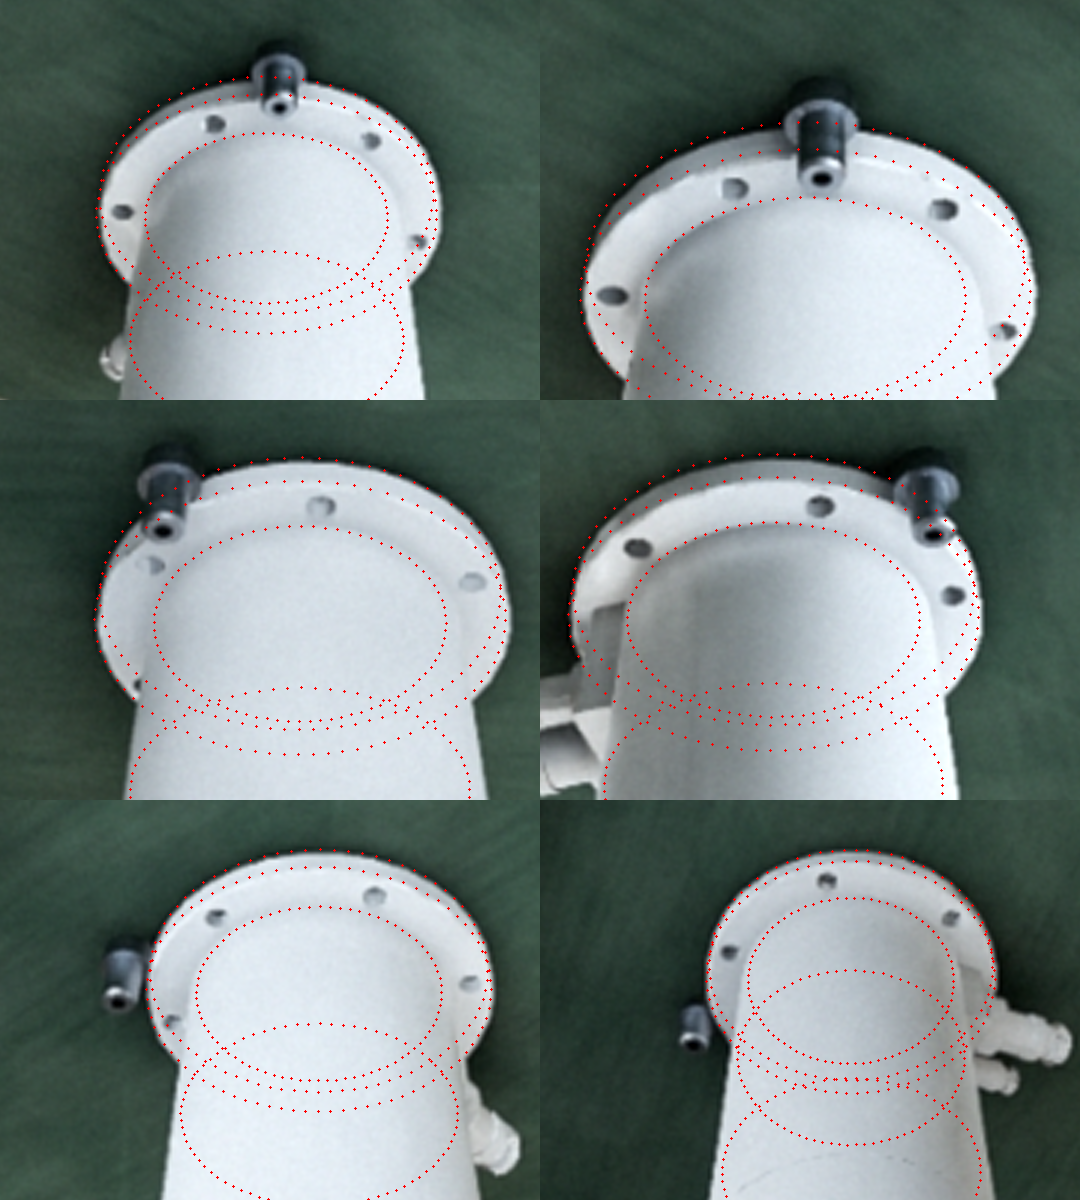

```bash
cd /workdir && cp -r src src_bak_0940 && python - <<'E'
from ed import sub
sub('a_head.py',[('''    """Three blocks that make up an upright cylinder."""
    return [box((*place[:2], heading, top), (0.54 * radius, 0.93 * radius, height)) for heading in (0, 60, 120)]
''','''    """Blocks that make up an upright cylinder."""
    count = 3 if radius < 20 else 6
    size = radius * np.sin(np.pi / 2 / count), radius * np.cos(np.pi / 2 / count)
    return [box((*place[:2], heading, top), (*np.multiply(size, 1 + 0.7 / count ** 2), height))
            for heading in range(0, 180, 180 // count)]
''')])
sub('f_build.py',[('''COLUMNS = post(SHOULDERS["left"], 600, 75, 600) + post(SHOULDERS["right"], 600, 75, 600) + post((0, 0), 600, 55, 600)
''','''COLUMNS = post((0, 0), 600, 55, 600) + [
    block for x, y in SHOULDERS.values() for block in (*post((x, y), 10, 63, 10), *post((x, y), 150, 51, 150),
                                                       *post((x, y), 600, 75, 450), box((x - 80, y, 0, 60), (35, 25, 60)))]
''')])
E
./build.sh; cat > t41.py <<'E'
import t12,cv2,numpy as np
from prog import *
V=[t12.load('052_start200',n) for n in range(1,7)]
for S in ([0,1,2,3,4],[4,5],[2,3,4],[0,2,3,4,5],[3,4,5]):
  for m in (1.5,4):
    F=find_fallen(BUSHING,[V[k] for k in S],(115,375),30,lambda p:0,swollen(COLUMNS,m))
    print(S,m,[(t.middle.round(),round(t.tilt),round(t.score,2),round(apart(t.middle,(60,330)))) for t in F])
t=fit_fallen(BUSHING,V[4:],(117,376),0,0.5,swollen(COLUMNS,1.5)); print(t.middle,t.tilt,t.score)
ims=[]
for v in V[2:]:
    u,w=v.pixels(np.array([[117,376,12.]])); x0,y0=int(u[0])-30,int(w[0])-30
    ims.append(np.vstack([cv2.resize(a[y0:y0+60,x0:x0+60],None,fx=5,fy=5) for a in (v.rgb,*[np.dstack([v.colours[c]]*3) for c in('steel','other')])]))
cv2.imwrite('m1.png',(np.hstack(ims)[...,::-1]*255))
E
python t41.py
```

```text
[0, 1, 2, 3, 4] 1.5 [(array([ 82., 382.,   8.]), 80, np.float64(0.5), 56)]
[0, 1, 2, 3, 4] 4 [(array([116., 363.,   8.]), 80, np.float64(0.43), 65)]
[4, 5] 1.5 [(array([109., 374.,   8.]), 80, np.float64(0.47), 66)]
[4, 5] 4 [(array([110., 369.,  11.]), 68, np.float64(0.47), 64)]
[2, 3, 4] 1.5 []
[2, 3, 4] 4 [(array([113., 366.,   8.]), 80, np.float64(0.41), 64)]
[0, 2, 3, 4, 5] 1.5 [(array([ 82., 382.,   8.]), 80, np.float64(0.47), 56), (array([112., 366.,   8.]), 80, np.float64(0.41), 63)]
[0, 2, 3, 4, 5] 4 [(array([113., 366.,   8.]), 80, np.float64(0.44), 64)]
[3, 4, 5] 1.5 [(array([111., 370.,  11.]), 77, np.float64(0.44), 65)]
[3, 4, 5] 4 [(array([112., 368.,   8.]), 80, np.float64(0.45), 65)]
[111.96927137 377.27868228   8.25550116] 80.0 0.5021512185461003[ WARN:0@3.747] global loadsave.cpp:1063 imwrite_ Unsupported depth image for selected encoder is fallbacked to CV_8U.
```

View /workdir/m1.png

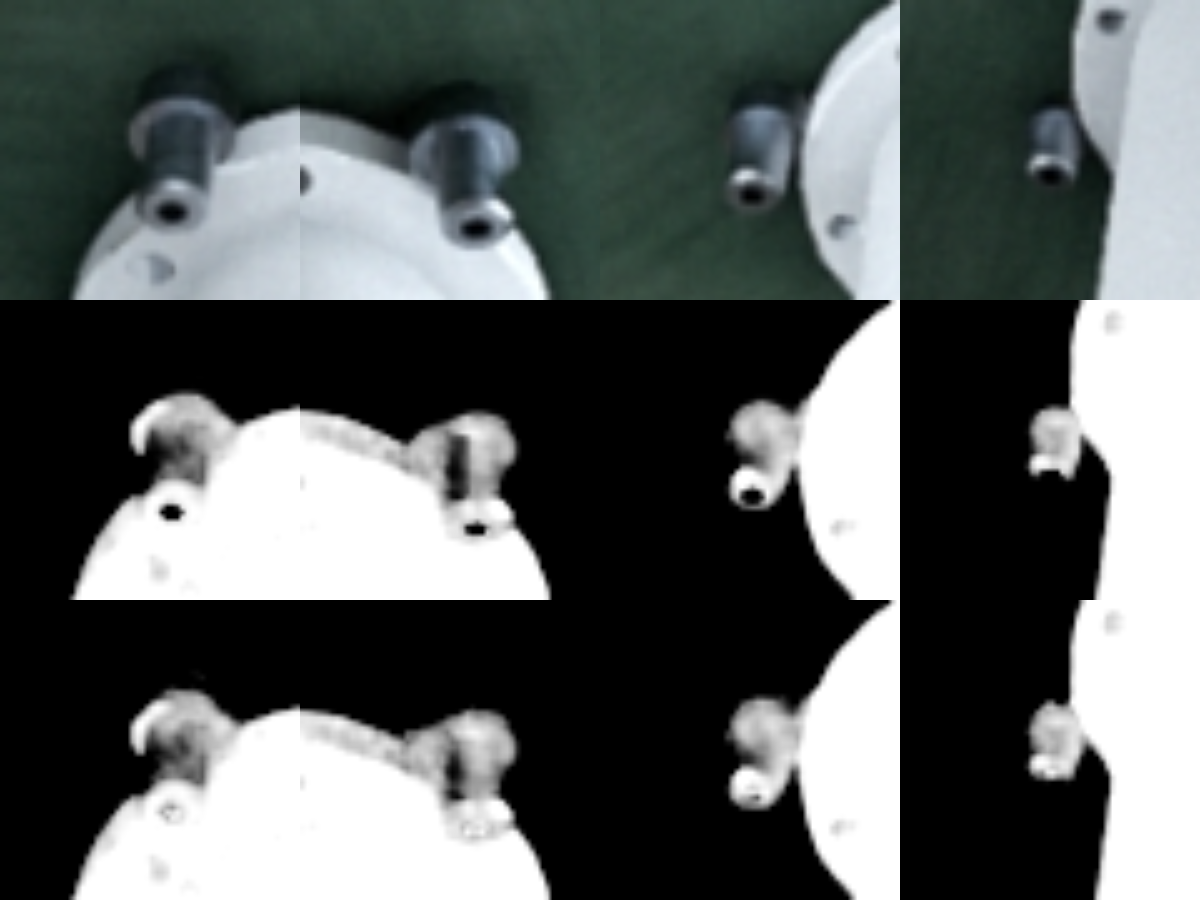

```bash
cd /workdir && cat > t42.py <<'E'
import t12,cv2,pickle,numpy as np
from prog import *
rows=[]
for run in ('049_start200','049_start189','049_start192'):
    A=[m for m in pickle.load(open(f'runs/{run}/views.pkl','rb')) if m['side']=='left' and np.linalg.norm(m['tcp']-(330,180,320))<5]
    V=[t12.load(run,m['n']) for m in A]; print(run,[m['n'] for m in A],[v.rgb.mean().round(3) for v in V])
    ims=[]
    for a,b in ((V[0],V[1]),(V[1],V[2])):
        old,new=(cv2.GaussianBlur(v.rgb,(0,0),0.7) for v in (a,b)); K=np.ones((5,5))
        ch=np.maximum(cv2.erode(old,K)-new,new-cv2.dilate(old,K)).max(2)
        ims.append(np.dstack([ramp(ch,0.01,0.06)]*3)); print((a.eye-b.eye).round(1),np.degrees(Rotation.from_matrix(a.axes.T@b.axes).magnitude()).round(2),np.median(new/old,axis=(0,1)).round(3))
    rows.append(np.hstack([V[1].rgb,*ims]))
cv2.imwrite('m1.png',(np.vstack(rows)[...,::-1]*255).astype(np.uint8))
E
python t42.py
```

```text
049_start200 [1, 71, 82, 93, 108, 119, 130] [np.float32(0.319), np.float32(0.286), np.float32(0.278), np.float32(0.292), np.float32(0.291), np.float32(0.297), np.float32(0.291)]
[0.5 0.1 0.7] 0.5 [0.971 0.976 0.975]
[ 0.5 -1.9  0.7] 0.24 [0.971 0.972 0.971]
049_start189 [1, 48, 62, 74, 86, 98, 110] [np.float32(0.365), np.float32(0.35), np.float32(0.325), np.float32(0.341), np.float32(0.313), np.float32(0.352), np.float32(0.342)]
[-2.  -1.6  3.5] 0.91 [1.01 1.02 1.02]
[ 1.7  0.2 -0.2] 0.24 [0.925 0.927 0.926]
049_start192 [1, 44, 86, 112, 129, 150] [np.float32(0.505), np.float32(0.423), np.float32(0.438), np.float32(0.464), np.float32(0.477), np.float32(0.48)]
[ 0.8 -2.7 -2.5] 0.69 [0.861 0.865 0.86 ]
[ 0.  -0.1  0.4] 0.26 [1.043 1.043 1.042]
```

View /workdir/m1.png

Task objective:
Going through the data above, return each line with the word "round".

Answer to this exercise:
    print(S,m,[(t.middle.round(),round(t.tilt),round(t.score,2),round(apart(t.middle,(60,330)))) for t in F])
    V=[t12.load(run,m['n']) for m in A]; print(run,[m['n'] for m in A],[v.rgb.mean().round(3) for v in V])
        ims.append(np.dstack([ramp(ch,0.01,0.06)]*3)); print((a.eye-b.eye).round(1),np.degrees(Rotation.from_matrix(a.axes.T@b.axes).magnitude()).round(2),np.median(new/old,axis=(0,1)).round(3))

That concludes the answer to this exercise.